The miniatures, all full-page and painted in Metz, were not created for the manuscript's current text, written in Italy and often employing blank parchment on the backs of the miniatures. That text, with the biblical passages in Latin and the commentary in Italian, is uniquely preserved in this manuscript.

Bold Colors

The artist of the miniatures in the Ashburnham Apocalypse worked in a mature French Gothic style characterized by large figures isolated against deep blue and fuchsia backgrounds. The drapery is rendered in broad, apparently heavy folds, and the images have an unfussy clarity. The figure of Saint John the Divine is often pictured outside the frame, experiencing his vision of the end of time.

Unusual Format

The miniatures of most illuminated Apocalypse manuscripts of the period, including the closely related Apocalypse of Lorraine, are in landscape format (wider than tall).

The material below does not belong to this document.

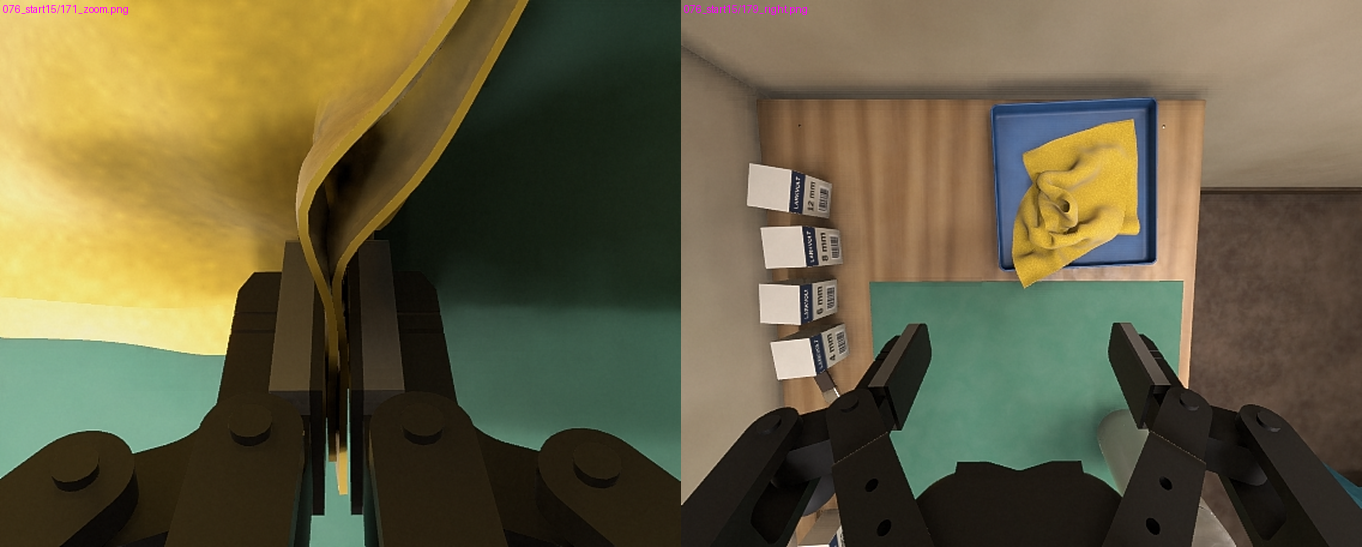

The miniatures of the Ashburnam Apocalypse are remarkable for their full-page format, all in portrait format (taller than wide). The resultant spaciousness of the Ashburnam book's paintings often reveals a reliance on models in landscape format.

Picturing the Apocalypse

The Ashburnham Apocalypse's miniatures strictly illustrate the biblical text, not the commentary. Included are three of the famous four horsemen of the Apocalypse, each accorded his own miniature (fols. 1r, 2v, and 3r). Also pictured are the blowing of the trumpets (fols. 29v, 30r, 33v, 34r, 36r, and 46v) and the distribution and pouring out of the vessels (fols. 104r, 107r, 110v, and 114v).

Decorating the Text

The text pages with painted initials and border extensions are in a different style, one entirely Italian and characteristic of Bolognese illumination. Among the many painted initials are some historiated (e.g., on fols. 87v, 89r, 118v, and 135v) and some zoomorphic (e.g., on fols. 63v and 68v). The fleshy leaves and golden balls of the extensions are often found in contemporary manuscripts from Bologna.

Text in Two Columns

The manuscript has losses at the beginning and the end. The main text, written by a single scribe in Gothic Rotunda, is in two columns. Besides the full text of the Apocalypse and its commentary (Apocalypse 6-20 surviving), there is a paraphrase of the Apocalypse and interlinear glosses written by subsequent scribes.

Named for Former Owners

The manuscript owes its nickname to its possession in the collection of earls of Ashburnham: Bertram Ashburnham (1797-1878), Earl of Ashburnham, and then Bertram Ashburnham, Earl of Ashburnham (1840-1913). It was previously owned by Giuseppe Orazio Pucci (1782-1838). The Ashburnham collection of manuscripts was purchased by the Italian government in 1884 and eventually assigned to the Laurentian Library. The current binding, dating from the eighteenth or nineteenth century, is of blind-tooled leather over pasteboard.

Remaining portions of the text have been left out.